A fiery plane crash on 9/11/74 changed Charleston forever. 50 years later, its scars linger.

Parts of Linda Rumph’s life are missing. Before the crash, there was. There is also the after. Rumph had just moved to Flagler College as a freshman, and she was still getting used to the Florida institution, which was around 300 miles away from her Isle of Palms home. Moving in day wasn’t easy. As Rumph’s parents, best friend from high school, and she packed the car to head back to South Carolina, loneliness took over. But her father would not allow his eldest daughter to go unsatisfied.

Navy Capt. Felix Vecchione called in Italian from the automobile, “Hang on a minute.” His daughter did, allowing Vecchione ample opportunity to bid her farewell with a kiss. Rumph saw her father alive for the very last time that day. Vecchione made a name for himself as a warship commander, even setting off explosives in the waters near Vietnam. He passed away considerably closer to home, on September 11, 1974, in a horrific jet crash in Charlotte that left families irreparably shattered and brought about long-lasting aviation reforms.

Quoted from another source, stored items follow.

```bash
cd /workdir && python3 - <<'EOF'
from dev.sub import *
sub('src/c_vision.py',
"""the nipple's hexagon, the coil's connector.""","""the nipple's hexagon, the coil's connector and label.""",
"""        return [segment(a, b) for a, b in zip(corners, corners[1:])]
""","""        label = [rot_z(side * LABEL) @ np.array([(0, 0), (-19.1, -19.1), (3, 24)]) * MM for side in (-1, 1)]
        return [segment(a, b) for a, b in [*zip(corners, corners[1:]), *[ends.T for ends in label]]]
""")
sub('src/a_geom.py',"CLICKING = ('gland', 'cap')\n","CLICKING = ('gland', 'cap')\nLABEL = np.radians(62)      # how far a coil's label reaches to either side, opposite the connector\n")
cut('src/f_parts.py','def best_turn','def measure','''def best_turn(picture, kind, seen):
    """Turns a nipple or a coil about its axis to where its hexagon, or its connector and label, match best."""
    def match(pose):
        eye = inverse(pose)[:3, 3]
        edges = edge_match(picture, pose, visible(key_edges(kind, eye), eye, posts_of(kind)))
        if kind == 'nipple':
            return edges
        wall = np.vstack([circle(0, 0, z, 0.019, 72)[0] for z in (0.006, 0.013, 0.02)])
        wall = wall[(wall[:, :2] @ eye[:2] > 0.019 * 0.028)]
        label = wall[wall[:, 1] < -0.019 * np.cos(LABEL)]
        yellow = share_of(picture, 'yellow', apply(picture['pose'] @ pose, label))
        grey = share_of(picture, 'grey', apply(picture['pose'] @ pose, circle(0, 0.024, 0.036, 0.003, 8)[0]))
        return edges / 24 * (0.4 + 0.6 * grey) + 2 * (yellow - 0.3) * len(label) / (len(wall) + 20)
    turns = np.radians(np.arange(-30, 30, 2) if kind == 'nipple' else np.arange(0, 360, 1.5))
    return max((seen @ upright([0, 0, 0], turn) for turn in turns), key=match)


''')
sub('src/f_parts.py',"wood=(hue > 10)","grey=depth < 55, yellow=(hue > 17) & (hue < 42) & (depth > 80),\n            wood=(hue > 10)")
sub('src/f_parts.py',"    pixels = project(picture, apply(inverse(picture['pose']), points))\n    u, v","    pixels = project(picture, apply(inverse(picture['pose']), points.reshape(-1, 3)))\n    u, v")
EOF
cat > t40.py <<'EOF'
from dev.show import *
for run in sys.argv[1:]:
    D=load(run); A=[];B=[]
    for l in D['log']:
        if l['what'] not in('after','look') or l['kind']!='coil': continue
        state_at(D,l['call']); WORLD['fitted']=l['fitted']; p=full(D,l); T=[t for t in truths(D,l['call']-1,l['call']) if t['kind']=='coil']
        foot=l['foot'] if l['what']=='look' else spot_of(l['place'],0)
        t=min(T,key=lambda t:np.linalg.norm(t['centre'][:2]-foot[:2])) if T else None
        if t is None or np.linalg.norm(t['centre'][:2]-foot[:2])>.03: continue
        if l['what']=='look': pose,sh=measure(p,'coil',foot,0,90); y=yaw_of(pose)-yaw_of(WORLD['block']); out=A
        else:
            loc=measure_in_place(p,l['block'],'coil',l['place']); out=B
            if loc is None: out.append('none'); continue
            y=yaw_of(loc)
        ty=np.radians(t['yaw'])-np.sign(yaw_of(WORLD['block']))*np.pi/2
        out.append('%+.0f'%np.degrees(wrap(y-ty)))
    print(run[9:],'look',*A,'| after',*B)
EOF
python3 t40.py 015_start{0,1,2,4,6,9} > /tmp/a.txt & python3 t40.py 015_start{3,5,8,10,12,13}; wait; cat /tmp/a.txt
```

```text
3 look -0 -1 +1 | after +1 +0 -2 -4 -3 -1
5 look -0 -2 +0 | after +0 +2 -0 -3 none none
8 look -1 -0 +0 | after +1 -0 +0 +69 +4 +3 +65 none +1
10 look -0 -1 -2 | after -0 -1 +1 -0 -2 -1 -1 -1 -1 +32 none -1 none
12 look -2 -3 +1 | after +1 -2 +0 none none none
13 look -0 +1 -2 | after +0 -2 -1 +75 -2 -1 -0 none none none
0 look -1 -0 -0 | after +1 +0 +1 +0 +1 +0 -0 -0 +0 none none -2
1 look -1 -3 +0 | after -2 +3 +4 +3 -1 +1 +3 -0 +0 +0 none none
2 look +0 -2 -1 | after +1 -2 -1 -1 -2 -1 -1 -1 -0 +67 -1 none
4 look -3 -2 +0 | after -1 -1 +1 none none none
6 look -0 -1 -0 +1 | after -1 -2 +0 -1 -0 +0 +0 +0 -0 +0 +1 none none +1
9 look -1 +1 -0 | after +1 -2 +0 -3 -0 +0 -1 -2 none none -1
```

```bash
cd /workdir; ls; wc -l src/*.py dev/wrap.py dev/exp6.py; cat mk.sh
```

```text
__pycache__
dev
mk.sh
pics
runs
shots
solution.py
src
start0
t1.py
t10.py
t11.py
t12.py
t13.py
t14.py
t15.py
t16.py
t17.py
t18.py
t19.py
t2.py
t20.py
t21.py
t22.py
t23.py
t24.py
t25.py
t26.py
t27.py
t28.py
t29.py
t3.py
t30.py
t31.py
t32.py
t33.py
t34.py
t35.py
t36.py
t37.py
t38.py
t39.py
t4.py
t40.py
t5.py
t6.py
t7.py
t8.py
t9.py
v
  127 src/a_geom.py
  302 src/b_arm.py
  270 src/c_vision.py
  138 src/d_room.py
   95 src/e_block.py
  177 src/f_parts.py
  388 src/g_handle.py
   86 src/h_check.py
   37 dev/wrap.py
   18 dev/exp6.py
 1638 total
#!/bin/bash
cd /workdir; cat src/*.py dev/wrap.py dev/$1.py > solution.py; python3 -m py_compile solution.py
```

It has been fifty years since the September morning the jet carrying eighty-two people took off from Charleston. Of those, 72 would perish in the disaster. The day has become associated with the terrorist attacks of 2001, which left thousands of people injured and 2,977 dead in more recent decades. For the Eastern Air Lines Flight 212 families, however, 9/11 has meant something else for the past fifty years. It’s a day of introspection and quiet suffering over a crash that is fading from the collective consciousness. Residents of Charlotte and Charleston won’t find a sizable memorial honoring the dead and survivors—this in spite of the disaster taking the lives of so many people in their prime, over half of whom were from the Holy City.